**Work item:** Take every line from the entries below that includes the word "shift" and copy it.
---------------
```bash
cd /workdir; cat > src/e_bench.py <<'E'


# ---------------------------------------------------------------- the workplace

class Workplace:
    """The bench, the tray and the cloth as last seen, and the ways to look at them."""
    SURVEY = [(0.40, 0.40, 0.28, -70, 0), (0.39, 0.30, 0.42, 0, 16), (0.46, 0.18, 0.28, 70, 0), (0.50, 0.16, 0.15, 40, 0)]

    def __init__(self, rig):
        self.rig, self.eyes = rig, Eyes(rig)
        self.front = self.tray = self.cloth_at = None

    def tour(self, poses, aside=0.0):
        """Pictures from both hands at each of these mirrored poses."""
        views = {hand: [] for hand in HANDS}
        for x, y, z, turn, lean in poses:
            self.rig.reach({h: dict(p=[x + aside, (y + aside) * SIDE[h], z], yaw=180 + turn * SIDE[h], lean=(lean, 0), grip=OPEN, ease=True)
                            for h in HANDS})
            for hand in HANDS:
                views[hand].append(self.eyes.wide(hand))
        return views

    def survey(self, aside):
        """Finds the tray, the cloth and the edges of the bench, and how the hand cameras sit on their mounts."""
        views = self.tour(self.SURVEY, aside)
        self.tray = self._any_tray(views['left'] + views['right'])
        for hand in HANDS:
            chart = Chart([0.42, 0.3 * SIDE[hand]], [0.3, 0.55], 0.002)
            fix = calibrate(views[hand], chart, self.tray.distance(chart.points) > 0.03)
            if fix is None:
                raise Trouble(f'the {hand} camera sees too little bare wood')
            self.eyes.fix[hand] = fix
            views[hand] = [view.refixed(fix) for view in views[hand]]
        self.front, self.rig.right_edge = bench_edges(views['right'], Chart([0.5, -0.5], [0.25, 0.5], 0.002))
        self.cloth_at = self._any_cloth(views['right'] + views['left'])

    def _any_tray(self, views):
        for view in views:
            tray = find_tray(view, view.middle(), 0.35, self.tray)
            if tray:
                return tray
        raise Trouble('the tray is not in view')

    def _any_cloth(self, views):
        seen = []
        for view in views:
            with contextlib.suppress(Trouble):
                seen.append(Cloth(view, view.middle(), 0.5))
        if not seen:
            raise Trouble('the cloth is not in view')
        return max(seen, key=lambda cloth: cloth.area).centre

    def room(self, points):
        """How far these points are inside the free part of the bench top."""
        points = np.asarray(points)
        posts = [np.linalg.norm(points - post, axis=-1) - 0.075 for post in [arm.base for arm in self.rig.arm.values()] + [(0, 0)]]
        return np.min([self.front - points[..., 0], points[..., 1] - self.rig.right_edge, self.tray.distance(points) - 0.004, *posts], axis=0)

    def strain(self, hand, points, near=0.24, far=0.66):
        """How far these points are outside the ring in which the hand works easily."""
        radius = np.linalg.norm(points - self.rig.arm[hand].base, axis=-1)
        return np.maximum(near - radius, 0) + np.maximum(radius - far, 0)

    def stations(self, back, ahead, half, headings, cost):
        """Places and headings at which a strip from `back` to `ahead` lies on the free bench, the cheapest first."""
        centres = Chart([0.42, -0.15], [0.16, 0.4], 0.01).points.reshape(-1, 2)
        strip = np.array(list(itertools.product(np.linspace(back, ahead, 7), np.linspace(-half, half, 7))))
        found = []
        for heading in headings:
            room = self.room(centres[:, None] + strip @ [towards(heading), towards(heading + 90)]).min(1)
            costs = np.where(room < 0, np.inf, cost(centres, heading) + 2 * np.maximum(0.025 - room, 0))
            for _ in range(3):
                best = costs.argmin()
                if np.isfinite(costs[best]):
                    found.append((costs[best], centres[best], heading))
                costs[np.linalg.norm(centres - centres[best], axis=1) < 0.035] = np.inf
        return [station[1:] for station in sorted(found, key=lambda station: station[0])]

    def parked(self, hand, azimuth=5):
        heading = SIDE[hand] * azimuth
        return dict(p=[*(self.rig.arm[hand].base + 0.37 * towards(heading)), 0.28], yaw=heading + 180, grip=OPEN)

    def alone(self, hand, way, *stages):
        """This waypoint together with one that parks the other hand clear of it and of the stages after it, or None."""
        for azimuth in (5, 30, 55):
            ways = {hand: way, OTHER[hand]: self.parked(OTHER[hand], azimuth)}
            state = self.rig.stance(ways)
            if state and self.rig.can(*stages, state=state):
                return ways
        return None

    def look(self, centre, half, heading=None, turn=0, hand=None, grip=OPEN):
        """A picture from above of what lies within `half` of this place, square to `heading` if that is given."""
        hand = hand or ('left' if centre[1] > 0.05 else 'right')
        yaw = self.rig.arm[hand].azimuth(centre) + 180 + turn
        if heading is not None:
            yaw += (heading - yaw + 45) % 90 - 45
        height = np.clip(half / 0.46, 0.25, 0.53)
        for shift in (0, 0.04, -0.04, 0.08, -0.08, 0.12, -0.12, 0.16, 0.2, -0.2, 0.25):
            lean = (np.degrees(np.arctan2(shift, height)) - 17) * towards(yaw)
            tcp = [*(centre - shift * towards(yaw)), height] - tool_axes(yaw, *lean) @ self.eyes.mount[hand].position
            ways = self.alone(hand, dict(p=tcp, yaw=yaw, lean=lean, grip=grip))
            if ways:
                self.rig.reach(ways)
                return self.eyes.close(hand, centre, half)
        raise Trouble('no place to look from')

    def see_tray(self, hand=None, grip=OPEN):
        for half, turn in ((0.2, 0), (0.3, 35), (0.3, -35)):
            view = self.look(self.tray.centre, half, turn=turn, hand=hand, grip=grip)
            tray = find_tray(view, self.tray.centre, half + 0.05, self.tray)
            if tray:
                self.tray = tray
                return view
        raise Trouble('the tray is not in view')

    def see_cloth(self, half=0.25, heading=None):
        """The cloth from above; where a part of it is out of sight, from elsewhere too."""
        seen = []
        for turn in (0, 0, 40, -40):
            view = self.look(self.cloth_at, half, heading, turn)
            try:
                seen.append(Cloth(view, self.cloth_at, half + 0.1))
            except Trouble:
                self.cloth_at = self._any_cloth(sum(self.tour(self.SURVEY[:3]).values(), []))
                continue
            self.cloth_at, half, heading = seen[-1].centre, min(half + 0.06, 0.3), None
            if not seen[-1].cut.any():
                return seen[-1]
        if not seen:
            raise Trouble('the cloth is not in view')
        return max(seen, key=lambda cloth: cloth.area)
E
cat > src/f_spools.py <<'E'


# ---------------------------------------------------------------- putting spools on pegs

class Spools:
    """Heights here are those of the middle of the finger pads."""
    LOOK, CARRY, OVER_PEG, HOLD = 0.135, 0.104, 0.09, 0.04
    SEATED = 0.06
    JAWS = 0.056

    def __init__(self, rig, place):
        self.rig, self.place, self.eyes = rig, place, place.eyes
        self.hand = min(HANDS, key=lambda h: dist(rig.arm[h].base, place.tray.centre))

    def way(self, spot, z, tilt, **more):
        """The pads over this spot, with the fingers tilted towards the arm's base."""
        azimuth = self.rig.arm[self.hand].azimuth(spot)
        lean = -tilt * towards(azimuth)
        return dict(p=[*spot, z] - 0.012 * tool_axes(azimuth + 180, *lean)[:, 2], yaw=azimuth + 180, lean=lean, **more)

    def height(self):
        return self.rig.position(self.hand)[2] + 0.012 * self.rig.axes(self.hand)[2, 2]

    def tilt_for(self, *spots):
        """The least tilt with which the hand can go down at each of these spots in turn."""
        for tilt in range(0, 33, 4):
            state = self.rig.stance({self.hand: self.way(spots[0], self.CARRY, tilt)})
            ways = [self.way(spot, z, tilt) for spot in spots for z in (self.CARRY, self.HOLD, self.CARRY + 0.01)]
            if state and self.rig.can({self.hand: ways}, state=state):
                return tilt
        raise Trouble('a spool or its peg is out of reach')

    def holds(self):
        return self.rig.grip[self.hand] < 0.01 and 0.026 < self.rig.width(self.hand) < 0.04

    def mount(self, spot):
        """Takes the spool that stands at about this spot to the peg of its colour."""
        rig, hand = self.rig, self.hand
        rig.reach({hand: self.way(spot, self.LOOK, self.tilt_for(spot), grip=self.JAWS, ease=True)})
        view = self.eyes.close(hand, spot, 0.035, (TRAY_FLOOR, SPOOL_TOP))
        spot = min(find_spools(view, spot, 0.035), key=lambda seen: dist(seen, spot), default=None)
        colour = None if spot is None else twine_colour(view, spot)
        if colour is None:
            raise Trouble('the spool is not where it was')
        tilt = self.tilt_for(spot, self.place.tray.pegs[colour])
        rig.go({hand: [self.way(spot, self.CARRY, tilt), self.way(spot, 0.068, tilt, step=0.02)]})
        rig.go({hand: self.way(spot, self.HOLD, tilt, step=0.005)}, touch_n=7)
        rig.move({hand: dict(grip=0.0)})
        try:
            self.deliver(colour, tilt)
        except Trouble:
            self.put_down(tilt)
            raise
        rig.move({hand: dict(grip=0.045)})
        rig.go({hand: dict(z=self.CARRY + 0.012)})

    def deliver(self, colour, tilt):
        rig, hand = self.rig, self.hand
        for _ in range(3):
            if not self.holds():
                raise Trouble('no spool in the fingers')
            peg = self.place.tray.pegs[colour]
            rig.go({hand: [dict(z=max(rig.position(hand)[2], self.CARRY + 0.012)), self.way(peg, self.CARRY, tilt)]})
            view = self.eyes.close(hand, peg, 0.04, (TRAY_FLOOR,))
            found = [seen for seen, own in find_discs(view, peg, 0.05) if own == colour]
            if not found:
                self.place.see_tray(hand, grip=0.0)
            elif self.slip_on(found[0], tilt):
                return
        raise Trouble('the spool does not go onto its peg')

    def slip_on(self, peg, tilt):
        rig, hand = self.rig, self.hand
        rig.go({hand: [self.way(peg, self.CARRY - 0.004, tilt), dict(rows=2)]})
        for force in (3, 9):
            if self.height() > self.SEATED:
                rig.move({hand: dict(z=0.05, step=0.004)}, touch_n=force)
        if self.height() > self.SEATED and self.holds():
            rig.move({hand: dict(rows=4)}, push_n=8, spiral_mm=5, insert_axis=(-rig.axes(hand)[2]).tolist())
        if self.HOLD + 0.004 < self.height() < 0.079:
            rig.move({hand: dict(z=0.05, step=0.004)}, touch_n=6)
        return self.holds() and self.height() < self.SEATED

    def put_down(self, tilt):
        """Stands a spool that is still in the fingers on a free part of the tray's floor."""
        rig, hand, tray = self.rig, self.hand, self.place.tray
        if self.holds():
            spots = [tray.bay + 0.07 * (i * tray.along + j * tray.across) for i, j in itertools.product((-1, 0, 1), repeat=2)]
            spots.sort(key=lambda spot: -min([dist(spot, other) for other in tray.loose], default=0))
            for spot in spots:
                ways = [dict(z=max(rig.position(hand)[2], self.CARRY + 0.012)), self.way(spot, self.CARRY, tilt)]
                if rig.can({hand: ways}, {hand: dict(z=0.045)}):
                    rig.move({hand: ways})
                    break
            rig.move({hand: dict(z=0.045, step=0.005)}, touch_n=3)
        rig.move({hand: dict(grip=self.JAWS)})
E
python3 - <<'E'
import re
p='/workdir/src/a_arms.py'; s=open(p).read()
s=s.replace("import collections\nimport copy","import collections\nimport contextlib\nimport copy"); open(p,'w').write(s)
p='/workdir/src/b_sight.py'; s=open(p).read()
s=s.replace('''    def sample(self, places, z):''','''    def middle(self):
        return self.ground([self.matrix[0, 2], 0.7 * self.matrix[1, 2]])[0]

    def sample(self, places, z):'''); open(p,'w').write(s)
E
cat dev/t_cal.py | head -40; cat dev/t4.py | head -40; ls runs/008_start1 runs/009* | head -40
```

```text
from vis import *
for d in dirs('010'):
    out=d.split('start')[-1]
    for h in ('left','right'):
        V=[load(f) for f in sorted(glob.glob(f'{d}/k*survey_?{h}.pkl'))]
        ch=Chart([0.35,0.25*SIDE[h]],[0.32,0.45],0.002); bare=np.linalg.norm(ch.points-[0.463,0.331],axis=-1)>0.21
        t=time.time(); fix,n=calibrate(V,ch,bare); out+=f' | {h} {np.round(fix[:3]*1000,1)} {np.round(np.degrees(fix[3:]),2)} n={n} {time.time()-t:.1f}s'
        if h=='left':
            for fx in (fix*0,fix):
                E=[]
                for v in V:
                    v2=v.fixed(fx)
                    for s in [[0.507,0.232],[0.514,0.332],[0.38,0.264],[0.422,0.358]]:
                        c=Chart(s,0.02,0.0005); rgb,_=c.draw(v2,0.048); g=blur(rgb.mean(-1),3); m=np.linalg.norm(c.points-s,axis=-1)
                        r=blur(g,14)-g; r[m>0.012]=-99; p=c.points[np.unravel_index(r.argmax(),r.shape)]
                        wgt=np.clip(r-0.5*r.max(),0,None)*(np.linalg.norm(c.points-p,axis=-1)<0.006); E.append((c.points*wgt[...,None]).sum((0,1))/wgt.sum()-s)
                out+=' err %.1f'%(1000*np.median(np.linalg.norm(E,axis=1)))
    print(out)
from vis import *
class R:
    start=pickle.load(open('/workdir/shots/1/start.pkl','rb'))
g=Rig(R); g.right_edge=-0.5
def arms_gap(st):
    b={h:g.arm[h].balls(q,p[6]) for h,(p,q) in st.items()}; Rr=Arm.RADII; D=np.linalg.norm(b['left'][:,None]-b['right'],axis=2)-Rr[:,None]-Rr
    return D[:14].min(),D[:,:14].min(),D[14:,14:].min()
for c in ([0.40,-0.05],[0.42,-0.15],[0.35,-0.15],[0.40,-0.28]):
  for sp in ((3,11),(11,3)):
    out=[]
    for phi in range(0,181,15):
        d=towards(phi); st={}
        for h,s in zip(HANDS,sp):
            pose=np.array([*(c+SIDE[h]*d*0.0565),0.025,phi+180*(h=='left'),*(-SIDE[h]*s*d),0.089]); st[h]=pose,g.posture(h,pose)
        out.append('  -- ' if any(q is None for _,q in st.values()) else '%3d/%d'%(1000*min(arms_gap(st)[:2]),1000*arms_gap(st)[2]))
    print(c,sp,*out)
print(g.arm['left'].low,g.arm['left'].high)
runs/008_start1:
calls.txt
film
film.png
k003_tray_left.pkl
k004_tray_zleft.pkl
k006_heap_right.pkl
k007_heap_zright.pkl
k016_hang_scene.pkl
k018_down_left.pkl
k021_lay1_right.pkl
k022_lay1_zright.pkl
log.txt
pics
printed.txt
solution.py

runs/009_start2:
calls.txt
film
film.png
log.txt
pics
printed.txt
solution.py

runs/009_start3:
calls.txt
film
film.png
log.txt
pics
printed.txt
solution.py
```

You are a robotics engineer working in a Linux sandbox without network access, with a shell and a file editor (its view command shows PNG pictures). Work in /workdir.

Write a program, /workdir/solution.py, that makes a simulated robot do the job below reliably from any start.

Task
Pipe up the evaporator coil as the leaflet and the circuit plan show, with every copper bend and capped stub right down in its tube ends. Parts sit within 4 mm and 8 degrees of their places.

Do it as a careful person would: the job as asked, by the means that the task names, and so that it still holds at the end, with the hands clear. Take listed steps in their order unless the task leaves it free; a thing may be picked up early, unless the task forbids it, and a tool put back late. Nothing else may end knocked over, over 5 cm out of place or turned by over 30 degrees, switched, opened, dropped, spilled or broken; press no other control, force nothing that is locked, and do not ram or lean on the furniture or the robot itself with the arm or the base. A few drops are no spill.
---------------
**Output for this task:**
        for shift in (0, 0.04, -0.04, 0.08, -0.08, 0.12, -0.12, 0.16, 0.2, -0.2, 0.25):
            lean = (np.degrees(np.arctan2(shift, height)) - 17) * towards(yaw)
            tcp = [*(centre - shift * towards(yaw)), height] - tool_axes(yaw, *lean) @ self.eyes.mount[hand].position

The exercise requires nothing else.